BIO successfully prosecuted that agenda during its first decade:
- Price control initiatives were beaten back repeatedly at the federal level.
- A host of biotechnology-improved agricultural products traversed the regulatory gauntlet, including new varieties of corn, potatoes, tomatoes and cotton.
- A variety of tax incentives were enacted at the state and federal levels to encourage biotech investment.
- In perhaps BIO's most celebrated achievement, the Food and Drug Administration Modernization Act of 1997 was passed, along with reauthorization of the Prescription Drug User Fee Act in 1997 and 2002.
Bioethics issues were not on the original 1993 list of priorities, but have become an increasingly prominent part of BIO's agenda over the years. As early as mid-1993, BIO hosted a discussion on bioethics, focusing on genetic discrimination and gene therapy (the first clinical trials in this field had recently begun). At that time, Feldbaum pitched to the board the idea of a standing BIO committee for bioethics, an idea that would come to fruition in 1995.

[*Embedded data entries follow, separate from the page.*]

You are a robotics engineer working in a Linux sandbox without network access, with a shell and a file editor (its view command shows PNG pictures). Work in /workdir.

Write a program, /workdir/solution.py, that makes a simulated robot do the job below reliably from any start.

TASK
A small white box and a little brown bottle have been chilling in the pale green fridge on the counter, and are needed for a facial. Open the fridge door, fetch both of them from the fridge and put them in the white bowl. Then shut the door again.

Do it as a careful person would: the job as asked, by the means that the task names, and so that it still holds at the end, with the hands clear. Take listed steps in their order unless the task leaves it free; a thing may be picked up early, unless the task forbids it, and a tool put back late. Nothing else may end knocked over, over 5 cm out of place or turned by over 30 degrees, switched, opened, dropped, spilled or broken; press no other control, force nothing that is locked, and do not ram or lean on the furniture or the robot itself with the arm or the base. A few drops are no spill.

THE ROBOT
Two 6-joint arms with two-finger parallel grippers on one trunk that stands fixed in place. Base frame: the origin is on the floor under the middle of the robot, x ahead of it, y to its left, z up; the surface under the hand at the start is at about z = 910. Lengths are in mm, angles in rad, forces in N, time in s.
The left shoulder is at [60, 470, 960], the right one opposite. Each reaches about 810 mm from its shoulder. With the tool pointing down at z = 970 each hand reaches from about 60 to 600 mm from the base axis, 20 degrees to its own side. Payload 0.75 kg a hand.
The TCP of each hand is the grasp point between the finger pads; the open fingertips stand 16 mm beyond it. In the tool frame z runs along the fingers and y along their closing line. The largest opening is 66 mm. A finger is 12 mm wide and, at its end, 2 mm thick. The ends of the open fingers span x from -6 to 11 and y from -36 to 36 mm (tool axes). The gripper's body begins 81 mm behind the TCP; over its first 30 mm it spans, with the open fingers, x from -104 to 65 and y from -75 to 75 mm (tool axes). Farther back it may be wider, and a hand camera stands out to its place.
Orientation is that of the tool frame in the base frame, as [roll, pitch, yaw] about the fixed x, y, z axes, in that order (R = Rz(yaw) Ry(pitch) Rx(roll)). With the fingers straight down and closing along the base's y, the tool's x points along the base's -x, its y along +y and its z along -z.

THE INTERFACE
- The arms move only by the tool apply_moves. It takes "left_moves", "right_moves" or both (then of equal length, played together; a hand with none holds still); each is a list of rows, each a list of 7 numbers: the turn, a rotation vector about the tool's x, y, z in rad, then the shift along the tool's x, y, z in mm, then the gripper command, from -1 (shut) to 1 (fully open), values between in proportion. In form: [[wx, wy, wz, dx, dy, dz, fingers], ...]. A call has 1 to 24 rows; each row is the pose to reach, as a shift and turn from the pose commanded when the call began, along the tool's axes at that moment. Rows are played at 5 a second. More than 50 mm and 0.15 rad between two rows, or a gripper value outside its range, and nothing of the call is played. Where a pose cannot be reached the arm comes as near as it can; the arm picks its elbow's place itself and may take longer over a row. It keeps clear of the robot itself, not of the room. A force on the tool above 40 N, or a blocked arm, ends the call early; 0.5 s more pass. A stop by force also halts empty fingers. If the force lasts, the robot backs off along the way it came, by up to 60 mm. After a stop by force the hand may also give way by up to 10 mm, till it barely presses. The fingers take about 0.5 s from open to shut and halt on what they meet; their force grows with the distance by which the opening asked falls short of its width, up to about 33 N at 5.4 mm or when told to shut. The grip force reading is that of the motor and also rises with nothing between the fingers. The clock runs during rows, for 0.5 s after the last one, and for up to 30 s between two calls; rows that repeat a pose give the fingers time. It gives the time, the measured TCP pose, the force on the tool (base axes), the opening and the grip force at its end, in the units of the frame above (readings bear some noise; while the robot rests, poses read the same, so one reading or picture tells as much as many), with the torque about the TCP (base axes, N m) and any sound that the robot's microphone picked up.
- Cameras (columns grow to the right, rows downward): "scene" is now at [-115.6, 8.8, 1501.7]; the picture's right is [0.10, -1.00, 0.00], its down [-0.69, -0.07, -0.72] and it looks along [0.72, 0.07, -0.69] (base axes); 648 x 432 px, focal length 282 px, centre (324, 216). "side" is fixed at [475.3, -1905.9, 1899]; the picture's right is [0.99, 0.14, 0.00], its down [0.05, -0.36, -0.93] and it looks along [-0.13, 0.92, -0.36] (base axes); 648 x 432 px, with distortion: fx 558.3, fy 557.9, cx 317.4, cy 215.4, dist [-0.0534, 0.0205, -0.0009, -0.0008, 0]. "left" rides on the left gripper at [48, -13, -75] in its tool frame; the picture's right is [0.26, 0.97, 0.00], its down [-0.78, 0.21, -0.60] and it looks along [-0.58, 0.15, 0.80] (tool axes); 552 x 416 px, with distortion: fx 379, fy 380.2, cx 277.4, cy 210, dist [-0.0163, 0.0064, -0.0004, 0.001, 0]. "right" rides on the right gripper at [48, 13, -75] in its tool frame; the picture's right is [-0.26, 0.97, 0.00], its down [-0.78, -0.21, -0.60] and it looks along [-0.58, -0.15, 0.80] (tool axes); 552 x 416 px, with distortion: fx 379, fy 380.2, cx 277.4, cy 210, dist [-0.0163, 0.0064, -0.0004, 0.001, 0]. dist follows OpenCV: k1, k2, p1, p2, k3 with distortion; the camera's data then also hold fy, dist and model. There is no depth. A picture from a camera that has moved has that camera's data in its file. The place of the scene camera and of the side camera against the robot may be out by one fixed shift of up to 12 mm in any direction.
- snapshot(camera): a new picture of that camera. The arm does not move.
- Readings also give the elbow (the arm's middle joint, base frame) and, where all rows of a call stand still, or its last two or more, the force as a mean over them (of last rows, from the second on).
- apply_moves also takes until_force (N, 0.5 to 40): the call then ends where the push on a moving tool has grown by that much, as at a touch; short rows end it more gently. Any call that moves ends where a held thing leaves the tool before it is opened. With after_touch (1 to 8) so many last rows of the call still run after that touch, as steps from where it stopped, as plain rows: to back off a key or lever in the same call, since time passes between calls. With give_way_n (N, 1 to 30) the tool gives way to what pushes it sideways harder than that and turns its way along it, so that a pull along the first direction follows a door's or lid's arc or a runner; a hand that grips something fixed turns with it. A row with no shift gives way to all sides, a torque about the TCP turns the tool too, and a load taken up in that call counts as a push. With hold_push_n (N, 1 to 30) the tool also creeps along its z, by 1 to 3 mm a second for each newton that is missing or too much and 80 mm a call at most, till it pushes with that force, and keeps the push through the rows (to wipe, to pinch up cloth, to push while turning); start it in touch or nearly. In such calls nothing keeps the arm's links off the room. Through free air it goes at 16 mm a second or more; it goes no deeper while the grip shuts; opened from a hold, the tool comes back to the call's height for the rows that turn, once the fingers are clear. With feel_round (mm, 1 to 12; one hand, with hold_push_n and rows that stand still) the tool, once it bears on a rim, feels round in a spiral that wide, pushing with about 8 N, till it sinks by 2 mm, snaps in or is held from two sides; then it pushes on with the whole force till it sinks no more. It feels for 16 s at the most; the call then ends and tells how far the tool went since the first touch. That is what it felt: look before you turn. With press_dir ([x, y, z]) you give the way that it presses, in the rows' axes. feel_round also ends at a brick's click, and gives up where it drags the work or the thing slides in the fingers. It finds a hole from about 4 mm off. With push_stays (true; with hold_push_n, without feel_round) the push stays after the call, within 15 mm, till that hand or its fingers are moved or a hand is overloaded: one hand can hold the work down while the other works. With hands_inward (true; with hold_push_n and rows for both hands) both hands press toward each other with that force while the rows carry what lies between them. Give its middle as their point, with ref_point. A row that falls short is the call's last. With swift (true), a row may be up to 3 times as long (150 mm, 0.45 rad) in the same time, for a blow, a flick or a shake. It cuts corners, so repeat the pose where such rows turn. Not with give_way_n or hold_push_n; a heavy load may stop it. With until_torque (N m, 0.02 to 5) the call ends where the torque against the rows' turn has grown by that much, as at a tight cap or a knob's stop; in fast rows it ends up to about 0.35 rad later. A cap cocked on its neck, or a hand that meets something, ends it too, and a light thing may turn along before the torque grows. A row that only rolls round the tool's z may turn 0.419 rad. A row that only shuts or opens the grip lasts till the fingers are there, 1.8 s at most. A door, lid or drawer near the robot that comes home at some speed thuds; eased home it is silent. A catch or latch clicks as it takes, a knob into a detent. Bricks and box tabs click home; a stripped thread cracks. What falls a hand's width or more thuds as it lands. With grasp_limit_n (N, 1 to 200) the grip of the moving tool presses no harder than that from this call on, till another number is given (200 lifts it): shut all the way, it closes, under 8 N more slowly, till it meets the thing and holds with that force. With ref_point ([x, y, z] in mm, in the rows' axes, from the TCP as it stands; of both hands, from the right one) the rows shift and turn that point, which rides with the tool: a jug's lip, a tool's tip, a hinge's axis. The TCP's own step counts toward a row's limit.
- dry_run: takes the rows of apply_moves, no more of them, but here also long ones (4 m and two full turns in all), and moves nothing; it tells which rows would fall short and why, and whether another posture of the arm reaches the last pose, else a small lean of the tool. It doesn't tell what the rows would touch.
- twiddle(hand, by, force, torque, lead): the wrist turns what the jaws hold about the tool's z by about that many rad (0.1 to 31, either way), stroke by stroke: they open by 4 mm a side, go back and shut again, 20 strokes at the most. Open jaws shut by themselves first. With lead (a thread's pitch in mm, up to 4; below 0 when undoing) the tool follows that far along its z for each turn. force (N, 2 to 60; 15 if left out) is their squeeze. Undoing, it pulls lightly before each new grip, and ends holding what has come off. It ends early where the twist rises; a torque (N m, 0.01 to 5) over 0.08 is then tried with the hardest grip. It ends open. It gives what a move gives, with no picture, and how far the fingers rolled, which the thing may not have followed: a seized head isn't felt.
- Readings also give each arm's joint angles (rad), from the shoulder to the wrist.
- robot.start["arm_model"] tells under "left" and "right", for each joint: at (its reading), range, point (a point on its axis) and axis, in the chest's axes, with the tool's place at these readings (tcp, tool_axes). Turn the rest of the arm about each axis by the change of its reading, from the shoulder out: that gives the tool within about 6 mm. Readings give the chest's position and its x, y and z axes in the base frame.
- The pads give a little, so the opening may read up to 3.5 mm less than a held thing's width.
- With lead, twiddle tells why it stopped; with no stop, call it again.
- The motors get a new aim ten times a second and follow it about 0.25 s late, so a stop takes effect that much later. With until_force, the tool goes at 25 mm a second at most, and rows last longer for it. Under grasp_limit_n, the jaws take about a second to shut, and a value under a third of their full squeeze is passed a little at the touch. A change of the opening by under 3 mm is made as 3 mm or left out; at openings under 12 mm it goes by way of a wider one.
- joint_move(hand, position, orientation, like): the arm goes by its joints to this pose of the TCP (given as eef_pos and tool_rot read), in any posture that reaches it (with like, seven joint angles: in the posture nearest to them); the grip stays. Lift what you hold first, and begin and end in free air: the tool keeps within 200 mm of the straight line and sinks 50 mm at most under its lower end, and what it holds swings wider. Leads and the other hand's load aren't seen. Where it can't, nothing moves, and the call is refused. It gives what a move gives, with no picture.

Bioethics concerns would gather momentum after the 1997 birth of a cloned sheep named Dolly. BIO quickly responded with a statement urging a ban on human reproductive cloning-but not on therapeutic applications of the technology-and supported that stance with appearances on newscasts and interviews with leading media outlets worldwide. The organization's rapid and thoughtful response to that watershed event won many communications awards and helped place BIO at the nexus of political and ethical controversies surrounding the industry's powerful technologies. Other cloning successes followed, and in 1998 another milestone was reached with the first-ever isolation of human embryonic stem cells, sparking a new bioethics debate.
Responding to the controversies that have arisen on the heels of biotech breakthroughs, BIO addresses bioethics issues at every level of government. The organization has added a bioethics counsel, testified before Congress, educated legislators and their staffs on the issues, written letters and op-ed pieces, and responded to thousands of media inquiries.
As a result of all these activities-lobbying, cultivating biotechnology's image, supporting scientific freedom, assisting companies with business development-BIO has emerged as the voice to the public for hundreds of biotech companies, large and small.